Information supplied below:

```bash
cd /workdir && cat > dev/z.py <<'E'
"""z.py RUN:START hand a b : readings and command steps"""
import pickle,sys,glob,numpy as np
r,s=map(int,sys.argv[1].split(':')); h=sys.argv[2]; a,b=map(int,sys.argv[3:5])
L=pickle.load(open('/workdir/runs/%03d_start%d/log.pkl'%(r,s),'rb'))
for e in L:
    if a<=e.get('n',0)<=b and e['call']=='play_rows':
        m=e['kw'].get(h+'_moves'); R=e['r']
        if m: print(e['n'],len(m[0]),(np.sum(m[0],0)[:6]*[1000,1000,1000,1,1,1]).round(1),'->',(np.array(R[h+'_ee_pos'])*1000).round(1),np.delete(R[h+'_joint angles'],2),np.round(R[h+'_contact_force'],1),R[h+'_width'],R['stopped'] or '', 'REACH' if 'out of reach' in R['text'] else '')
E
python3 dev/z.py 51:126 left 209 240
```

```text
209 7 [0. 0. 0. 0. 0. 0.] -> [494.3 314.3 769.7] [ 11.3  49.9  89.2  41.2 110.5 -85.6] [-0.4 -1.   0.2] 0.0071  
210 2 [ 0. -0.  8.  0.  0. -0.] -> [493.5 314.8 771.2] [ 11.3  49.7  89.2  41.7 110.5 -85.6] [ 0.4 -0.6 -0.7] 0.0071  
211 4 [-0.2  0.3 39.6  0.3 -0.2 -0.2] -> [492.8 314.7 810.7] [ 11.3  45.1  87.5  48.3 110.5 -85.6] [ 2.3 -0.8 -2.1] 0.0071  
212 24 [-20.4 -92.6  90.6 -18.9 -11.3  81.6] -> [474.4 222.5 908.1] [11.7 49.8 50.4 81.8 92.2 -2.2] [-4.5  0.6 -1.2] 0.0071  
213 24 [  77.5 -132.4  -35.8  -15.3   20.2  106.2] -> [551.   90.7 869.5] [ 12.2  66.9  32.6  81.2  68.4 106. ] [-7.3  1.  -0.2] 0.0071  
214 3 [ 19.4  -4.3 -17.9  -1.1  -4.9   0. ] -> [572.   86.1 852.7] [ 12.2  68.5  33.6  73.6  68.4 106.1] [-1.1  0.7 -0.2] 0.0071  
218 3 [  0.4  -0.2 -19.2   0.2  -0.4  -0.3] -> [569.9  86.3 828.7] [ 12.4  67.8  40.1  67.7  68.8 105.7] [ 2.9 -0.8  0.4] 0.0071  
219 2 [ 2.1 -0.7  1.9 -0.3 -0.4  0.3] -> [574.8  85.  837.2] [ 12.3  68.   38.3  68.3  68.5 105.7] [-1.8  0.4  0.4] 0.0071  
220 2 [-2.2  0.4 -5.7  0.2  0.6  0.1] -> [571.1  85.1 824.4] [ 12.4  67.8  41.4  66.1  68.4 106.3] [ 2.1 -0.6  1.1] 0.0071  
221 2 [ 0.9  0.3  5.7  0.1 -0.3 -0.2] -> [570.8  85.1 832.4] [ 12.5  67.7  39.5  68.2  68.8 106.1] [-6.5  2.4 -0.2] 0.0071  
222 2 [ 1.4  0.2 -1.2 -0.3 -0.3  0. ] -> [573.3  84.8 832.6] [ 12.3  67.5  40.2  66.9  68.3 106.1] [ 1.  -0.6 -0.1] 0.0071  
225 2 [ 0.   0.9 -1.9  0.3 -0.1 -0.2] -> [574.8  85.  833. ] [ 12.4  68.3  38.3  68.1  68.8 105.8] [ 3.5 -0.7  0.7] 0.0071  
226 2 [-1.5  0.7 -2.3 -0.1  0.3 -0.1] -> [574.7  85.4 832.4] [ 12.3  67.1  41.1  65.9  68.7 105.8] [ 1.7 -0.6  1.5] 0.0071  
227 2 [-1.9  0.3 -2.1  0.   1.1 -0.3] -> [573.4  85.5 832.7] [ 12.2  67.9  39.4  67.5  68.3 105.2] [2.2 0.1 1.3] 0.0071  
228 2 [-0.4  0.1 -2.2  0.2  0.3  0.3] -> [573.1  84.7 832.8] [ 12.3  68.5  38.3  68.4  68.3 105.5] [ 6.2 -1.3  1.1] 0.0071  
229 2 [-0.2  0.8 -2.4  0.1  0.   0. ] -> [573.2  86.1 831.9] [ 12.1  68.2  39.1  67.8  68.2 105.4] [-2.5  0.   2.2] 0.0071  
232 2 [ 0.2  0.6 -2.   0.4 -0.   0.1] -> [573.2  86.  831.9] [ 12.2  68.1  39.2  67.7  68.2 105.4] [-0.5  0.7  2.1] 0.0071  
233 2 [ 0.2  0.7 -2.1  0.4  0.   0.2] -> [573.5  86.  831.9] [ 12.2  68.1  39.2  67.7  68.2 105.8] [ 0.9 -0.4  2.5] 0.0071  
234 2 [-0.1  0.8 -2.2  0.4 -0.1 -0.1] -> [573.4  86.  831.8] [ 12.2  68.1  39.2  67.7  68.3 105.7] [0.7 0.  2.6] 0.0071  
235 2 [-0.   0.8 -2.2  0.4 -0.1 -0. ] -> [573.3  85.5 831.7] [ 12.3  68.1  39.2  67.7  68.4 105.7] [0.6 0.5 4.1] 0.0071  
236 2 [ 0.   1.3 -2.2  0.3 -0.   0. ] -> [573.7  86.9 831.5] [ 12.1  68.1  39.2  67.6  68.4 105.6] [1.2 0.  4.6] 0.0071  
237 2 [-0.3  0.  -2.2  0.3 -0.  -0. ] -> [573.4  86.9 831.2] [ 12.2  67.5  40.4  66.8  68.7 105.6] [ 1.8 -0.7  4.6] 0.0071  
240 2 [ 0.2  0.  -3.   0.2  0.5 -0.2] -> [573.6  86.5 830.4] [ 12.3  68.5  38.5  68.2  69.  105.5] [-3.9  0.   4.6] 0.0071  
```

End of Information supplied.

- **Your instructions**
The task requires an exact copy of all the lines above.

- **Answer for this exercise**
```bash
cd /workdir && cat > dev/z.py <<'E'
"""z.py RUN:START hand a b : readings and command steps"""
import pickle,sys,glob,numpy as np
r,s=map(int,sys.argv[1].split(':')); h=sys.argv[2]; a,b=map(int,sys.argv[3:5])
L=pickle.load(open('/workdir/runs/%03d_start%d/log.pkl'%(r,s),'rb'))
for e in L:
    if a<=e.get('n',0)<=b and e['call']=='play_rows':
        m=e['kw'].get(h+'_moves'); R=e['r']
        if m: print(e['n'],len(m[0]),(np.sum(m[0],0)[:6]*[1000,1000,1000,1,1,1]).round(1),'->',(np.array(R[h+'_ee_pos'])*1000).round(1),np.delete(R[h+'_joint angles'],2),np.round(R[h+'_contact_force'],1),R[h+'_width'],R['stopped'] or '', 'REACH' if 'out of reach' in R['text'] else '')
E
python3 dev/z.py 51:126 left 209 240
```

```text
209 7 [0. 0. 0. 0. 0. 0.] -> [494.3 314.3 769.7] [ 11.3  49.9  89.2  41.2 110.5 -85.6] [-0.4 -1.   0.2] 0.0071  
210 2 [ 0. -0.  8.  0.  0. -0.] -> [493.5 314.8 771.2] [ 11.3  49.7  89.2  41.7 110.5 -85.6] [ 0.4 -0.6 -0.7] 0.0071  
211 4 [-0.2  0.3 39.6  0.3 -0.2 -0.2] -> [492.8 314.7 810.7] [ 11.3  45.1  87.5  48.3 110.5 -85.6] [ 2.3 -0.8 -2.1] 0.0071  
212 24 [-20.4 -92.6  90.6 -18.9 -11.3  81.6] -> [474.4 222.5 908.1] [11.7 49.8 50.4 81.8 92.2 -2.2] [-4.5  0.6 -1.2] 0.0071  
213 24 [  77.5 -132.4  -35.8  -15.3   20.2  106.2] -> [551.   90.7 869.5] [ 12.2  66.9  32.6  81.2  68.4 106. ] [-7.3  1.  -0.2] 0.0071  
214 3 [ 19.4  -4.3 -17.9  -1.1  -4.9   0. ] -> [572.   86.1 852.7] [ 12.2  68.5  33.6  73.6  68.4 106.1] [-1.1  0.7 -0.2] 0.0071  
218 3 [  0.4  -0.2 -19.2   0.2  -0.4  -0.3] -> [569.9  86.3 828.7] [ 12.4  67.8  40.1  67.7  68.8 105.7] [ 2.9 -0.8  0.4] 0.0071  
219 2 [ 2.1 -0.7  1.9 -0.3 -0.4  0.3] -> [574.8  85.  837.2] [ 12.3  68.   38.3  68.3  68.5 105.7] [-1.8  0.4  0.4] 0.0071  
220 2 [-2.2  0.4 -5.7  0.2  0.6  0.1] -> [571.1  85.1 824.4] [ 12.4  67.8  41.4  66.1  68.4 106.3] [ 2.1 -0.6  1.1] 0.0071  
221 2 [ 0.9  0.3  5.7  0.1 -0.3 -0.2] -> [570.8  85.1 832.4] [ 12.5  67.7  39.5  68.2  68.8 106.1] [-6.5  2.4 -0.2] 0.0071  
222 2 [ 1.4  0.2 -1.2 -0.3 -0.3  0. ] -> [573.3  84.8 832.6] [ 12.3  67.5  40.2  66.9  68.3 106.1] [ 1.  -0.6 -0.1] 0.0071  
225 2 [ 0.   0.9 -1.9  0.3 -0.1 -0.2] -> [574.8  85.  833. ] [ 12.4  68.3  38.3  68.1  68.8 105.8] [ 3.5 -0.7  0.7] 0.0071  
226 2 [-1.5  0.7 -2.3 -0.1  0.3 -0.1] -> [574.7  85.4 832.4] [ 12.3  67.1  41.1  65.9  68.7 105.8] [ 1.7 -0.6  1.5] 0.0071  
227 2 [-1.9  0.3 -2.1  0.   1.1 -0.3] -> [573.4  85.5 832.7] [ 12.2  67.9  39.4  67.5  68.3 105.2] [2.2 0.1 1.3] 0.0071  
228 2 [-0.4  0.1 -2.2  0.2  0.3  0.3] -> [573.1  84.7 832.8] [ 12.3  68.5  38.3  68.4  68.3 105.5] [ 6.2 -1.3  1.1] 0.0071  
229 2 [-0.2  0.8 -2.4  0.1  0.   0. ] -> [573.2  86.1 831.9] [ 12.1  68.2  39.1  67.8  68.2 105.4] [-2.5  0.   2.2] 0.0071  
232 2 [ 0.2  0.6 -2.   0.4 -0.   0.1] -> [573.2  86.  831.9] [ 12.2  68.1  39.2  67.7  68.2 105.4] [-0.5  0.7  2.1] 0.0071  
233 2 [ 0.2  0.7 -2.1  0.4  0.   0.2] -> [573.5  86.  831.9] [ 12.2  68.1  39.2  67.7  68.2 105.8] [ 0.9 -0.4  2.5] 0.0071  
234 2 [-0.1  0.8 -2.2  0.4 -0.1 -0.1] -> [573.4  86.  831.8] [ 12.2  68.1  39.2  67.7  68.3 105.7] [0.7 0.  2.6] 0.0071  
235 2 [-0.   0.8 -2.2  0.4 -0.1 -0. ] -> [573.3  85.5 831.7] [ 12.3  68.1  39.2  67.7  68.4 105.7] [0.6 0.5 4.1] 0.0071  
236 2 [ 0.   1.3 -2.2  0.3 -0.   0. ] -> [573.7  86.9 831.5] [ 12.1  68.1  39.2  67.6  68.4 105.6] [1.2 0.  4.6] 0.0071  
237 2 [-0.3  0.  -2.2  0.3 -0.  -0. ] -> [573.4  86.9 831.2] [ 12.2  67.5  40.4  66.8  68.7 105.6] [ 1.8 -0.7  4.6] 0.0071  
240 2 [ 0.2  0.  -3.   0.2  0.5 -0.2] -> [573.6  86.5 830.4] [ 12.3  68.5  38.5  68.2  69.  105.5] [-3.9  0.   4.6] 0.0071  
```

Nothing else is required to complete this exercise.